Altitudes and Orthocenters
by Michael Walliser
This write-up will deal with orthocenters and nine-point circles. If you wish to review orthocenters, click here. If you wish to review nine-point circles, go to http://mathworld.wolfram.com/Nine-PointCircle.html.
We will begin by constructing a triangle ABC and its orthocenter H. We will then subdivide ABC into three smaller triangles HBC, HAC, and ABH, as shown below.
Now we will construct the nine-point circle for triangle ABC, as shown below with the nine points and the center.
Now watch what happens when we construct the nine-point circles for triangles HBC, HAC, and ABH below.
The nine-point circle appears to be the same for all four triangles. Click here to open a GSP file with orthocenter and nine-point circle script tools. You will see that the circles are in fact the same, and that the concurrence holds for acute and obtuse triangles. For right triangles, since the orthocenter is located on the right angle vertex, triangles HBC, HAC, and ABH are degenerate.

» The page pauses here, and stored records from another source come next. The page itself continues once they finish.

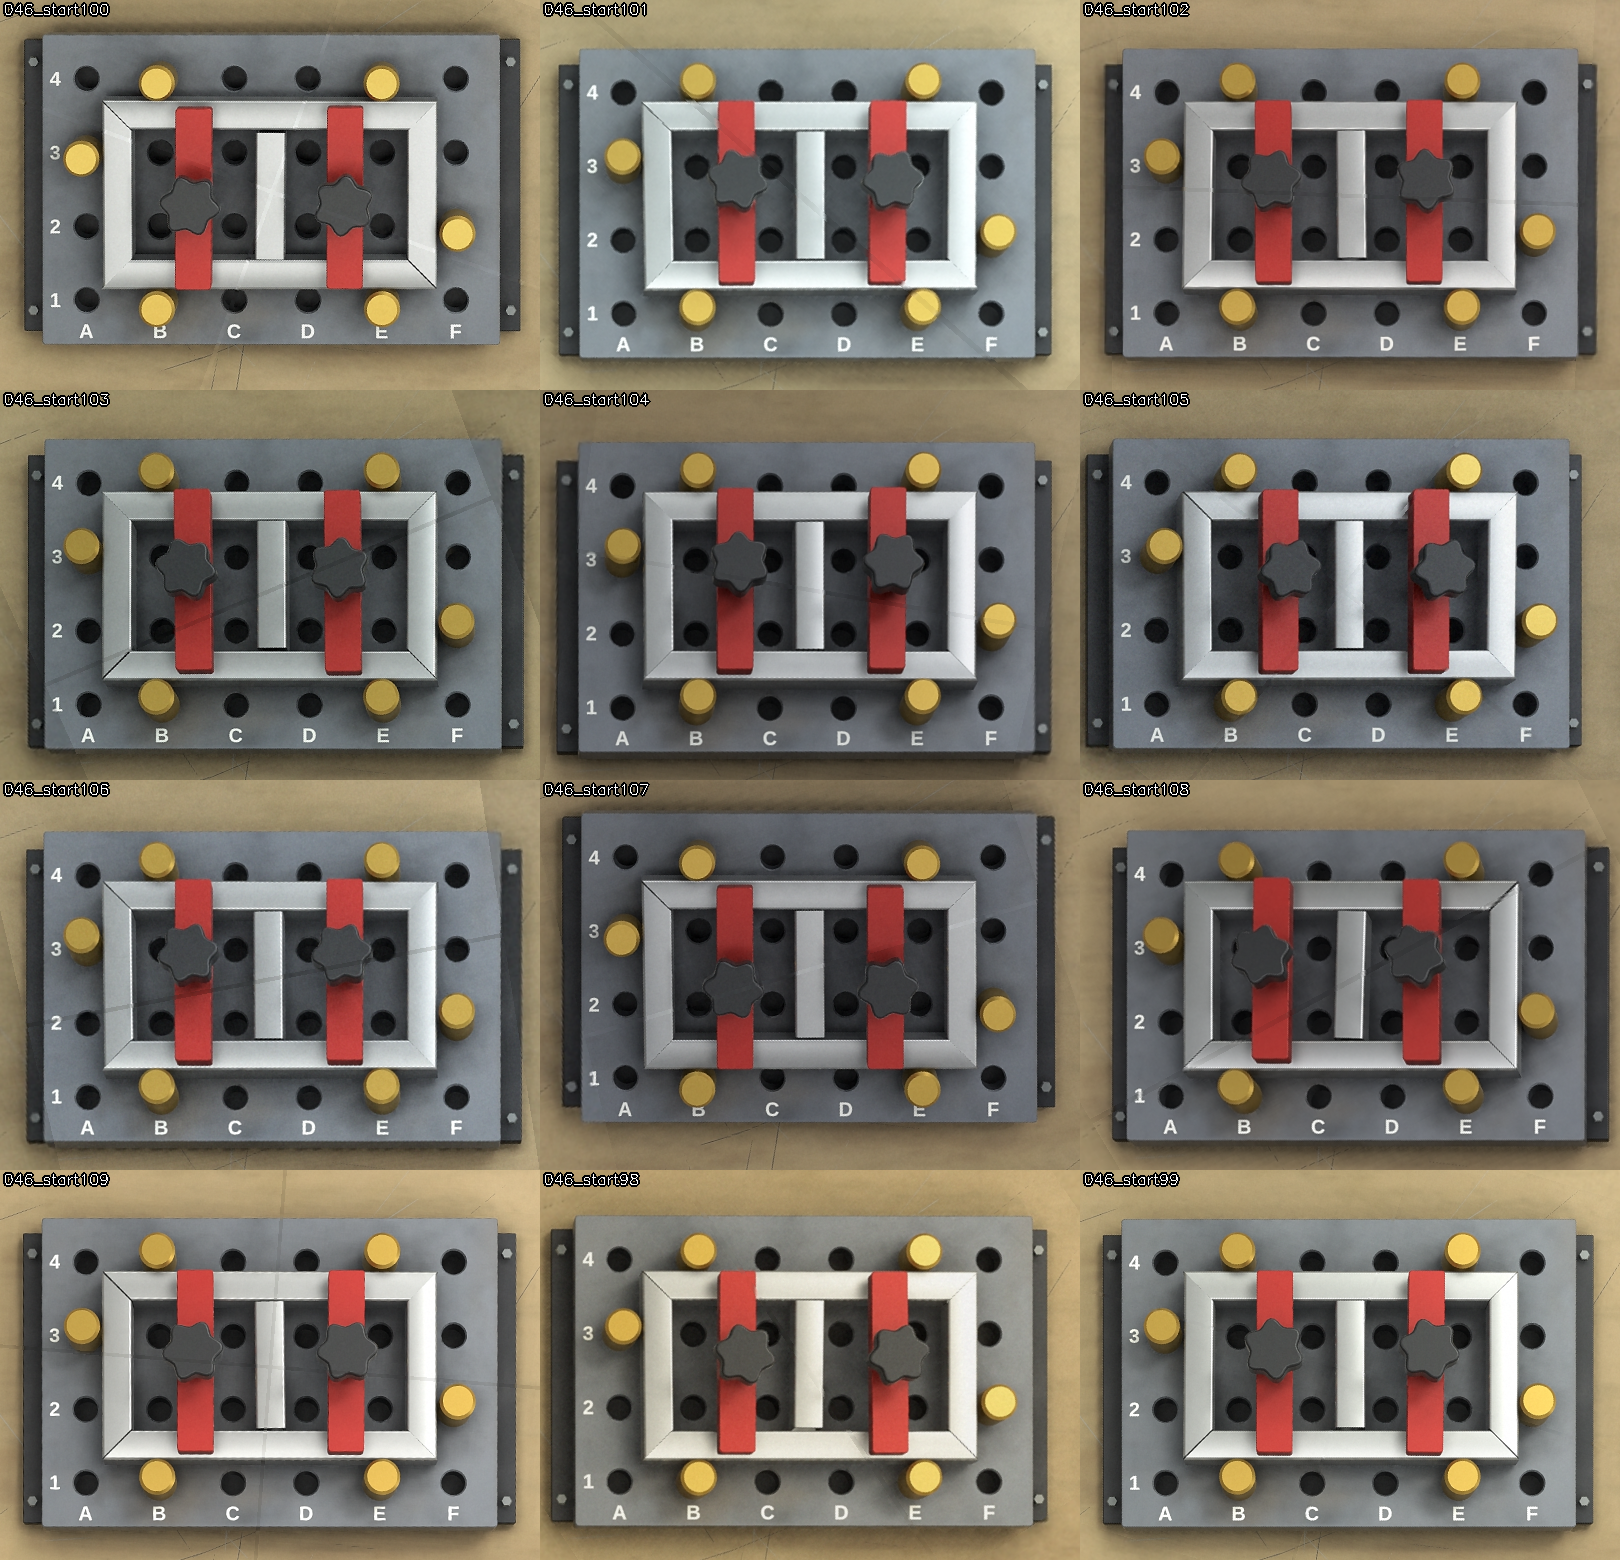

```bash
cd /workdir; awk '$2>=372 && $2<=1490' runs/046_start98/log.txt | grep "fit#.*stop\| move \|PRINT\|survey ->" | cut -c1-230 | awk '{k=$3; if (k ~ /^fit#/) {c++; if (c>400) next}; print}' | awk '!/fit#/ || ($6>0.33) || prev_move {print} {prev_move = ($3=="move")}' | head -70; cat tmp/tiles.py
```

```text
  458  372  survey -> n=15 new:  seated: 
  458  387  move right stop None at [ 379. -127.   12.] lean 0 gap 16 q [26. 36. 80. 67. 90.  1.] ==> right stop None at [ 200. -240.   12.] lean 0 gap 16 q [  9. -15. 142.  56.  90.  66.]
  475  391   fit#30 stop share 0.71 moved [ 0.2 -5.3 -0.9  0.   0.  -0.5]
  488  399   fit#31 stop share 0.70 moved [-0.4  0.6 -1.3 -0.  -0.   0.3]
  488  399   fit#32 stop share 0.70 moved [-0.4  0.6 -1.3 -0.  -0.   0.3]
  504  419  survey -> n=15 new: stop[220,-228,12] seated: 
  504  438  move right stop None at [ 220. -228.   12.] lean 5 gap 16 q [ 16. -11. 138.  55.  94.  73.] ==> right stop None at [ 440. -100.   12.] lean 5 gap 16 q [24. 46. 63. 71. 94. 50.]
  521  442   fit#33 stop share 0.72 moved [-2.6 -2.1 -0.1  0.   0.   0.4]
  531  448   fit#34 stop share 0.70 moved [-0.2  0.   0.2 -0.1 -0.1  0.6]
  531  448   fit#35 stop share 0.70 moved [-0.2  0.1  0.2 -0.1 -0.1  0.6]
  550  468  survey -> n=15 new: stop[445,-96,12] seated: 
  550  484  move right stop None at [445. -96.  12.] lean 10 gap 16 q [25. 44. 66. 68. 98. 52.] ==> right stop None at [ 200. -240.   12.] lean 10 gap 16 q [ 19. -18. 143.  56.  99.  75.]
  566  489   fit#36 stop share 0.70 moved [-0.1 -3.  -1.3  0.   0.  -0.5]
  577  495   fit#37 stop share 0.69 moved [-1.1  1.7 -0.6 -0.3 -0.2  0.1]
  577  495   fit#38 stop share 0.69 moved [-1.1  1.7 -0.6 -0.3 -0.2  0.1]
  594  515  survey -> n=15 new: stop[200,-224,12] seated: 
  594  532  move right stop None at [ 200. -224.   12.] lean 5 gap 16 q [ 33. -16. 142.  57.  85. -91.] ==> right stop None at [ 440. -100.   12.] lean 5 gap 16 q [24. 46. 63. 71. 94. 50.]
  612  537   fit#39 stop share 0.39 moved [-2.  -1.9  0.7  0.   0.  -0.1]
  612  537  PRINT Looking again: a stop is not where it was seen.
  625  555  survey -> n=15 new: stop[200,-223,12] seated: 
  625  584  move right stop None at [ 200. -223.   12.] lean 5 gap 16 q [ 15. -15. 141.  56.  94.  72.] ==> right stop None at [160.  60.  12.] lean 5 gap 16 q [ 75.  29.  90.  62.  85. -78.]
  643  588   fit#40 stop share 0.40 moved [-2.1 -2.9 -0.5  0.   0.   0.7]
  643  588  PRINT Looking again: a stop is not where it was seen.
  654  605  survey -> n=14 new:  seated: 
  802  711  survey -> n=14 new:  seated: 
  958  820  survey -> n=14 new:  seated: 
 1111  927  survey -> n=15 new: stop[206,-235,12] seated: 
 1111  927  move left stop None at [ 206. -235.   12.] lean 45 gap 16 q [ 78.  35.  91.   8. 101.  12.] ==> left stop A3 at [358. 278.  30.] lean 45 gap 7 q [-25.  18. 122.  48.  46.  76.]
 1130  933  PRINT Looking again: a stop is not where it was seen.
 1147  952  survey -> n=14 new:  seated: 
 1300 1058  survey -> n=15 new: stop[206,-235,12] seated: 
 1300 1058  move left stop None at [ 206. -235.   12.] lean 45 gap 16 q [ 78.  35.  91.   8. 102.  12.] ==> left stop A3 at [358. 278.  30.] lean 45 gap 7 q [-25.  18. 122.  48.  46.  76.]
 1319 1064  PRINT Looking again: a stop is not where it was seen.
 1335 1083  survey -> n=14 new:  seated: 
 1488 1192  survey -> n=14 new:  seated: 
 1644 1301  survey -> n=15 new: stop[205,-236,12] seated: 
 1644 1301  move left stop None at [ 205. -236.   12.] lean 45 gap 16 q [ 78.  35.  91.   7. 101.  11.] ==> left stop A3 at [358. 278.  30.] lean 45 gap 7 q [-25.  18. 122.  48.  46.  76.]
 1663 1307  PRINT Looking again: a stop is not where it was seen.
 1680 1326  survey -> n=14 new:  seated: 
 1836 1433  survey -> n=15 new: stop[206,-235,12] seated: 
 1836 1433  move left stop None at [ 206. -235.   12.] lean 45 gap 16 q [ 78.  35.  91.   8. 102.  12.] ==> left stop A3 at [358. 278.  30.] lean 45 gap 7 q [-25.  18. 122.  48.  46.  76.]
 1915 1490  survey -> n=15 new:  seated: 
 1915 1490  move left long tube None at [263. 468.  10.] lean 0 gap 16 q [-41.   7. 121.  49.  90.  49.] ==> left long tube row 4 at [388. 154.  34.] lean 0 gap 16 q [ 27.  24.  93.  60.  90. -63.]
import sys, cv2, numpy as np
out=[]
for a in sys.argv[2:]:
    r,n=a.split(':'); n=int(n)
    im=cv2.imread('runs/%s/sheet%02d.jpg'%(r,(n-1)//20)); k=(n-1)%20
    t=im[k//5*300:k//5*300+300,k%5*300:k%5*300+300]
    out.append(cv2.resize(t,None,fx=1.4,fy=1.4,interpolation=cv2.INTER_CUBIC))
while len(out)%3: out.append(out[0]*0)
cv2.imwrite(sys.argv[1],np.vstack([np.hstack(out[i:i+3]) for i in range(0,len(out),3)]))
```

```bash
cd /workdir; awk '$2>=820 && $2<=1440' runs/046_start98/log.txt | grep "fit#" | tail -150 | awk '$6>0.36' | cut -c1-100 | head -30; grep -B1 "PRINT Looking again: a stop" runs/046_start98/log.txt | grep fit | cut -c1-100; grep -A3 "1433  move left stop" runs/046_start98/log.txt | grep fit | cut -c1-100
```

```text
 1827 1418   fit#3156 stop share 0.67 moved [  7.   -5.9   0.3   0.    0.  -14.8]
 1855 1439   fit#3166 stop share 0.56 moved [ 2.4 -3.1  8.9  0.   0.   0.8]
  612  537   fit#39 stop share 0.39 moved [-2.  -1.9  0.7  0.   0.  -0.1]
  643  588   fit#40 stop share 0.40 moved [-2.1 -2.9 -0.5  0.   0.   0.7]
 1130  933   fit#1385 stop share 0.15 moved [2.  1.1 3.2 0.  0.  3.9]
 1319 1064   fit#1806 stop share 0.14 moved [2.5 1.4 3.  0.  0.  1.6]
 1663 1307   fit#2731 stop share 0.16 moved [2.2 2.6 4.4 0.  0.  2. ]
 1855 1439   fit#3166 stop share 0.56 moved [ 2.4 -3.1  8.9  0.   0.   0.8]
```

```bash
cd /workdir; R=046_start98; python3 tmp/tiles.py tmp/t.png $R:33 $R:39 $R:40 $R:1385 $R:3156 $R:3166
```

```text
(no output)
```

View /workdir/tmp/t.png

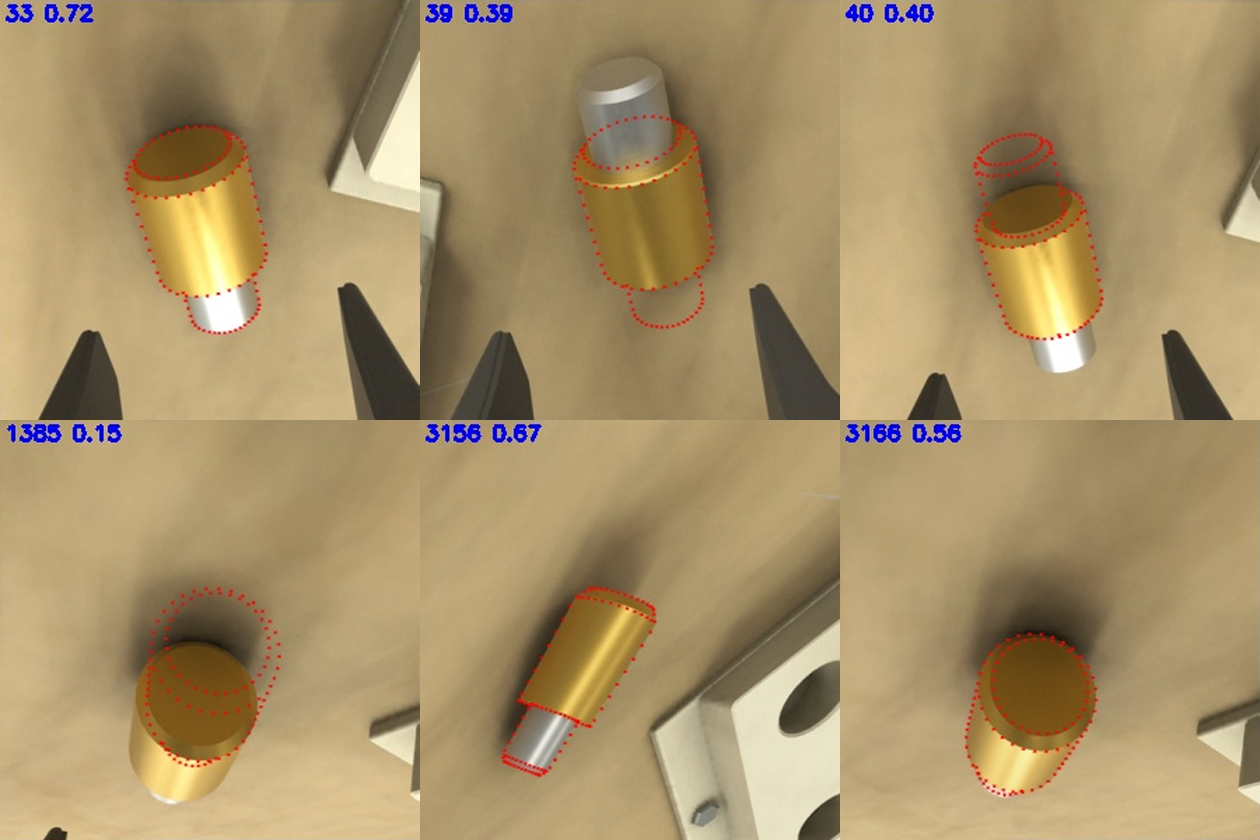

So how are the nine points always the same for these different triangles? To answer that, we must remember where each of the nine points comes from. Three of the points are the midpoints of the sides, three of the points are the orthic points, and three of the points are the midpoints of the segments that connect the orthocenter to each vertex. Since each of these points can be constructed given only the three points of the original triangle ABC, we will examine each point's construction and how it fits on the nine-point circle. The figure below labels each of the nine points, and the table shows why each point is on the nine-point circle for each triangle.
Six of the points on the nine-point circle are the midpoints of segments AB, BC, AC, AH, HB, anc HC. Depending on which triangle we are looking at, each of these segments either runs from the orthocenter to a vertex or is a side of the triangle. Thus, the midpoint of each segment is on the circle by virtue of whichever of these two properties the segment satisfies.
The other three points are the orthic points of all the triangles. By the construction of the orthocenter, any side of a triangle is perpendicular to the line running through its opposite vertex and the orthocenter. Thus, AC is perpendicular to HB, AB is perpendicular to HC, and BC is perpendicular to AH. Each of these segments forms a side of two of the four given triangles, while its perpendicular counterpart contains the opposite vertex and the orthocenter of these two triangles (in one order for one triangle, and in opposite order for the other). For instance, AC forms a side of triangle ABC and a side of triangle HAC. Its perpendicular counterpart HB defines a line through the opposite vertex B and orthocenter H of triangle ABC, and therefore it defines a line through orthocenter B and opposite vertex H of triangle HAC.
Conversely, the perpendicular counterpart (HB in our example) forms a side of the other two of the four given triangles (HBC and ABH), while the original segment (AC) defines a line through the orthocenter (A for triangle HBC, C for triangle ABH) and the opposite vertex (A for triangle ABH, C for triangle HBC) of these two triangles. Therefore, the intersection of each pair of perpendiculars is an orthic point for all four triangles. This satisfies our conjecture that the nine points of each nine-point circle are concurrent.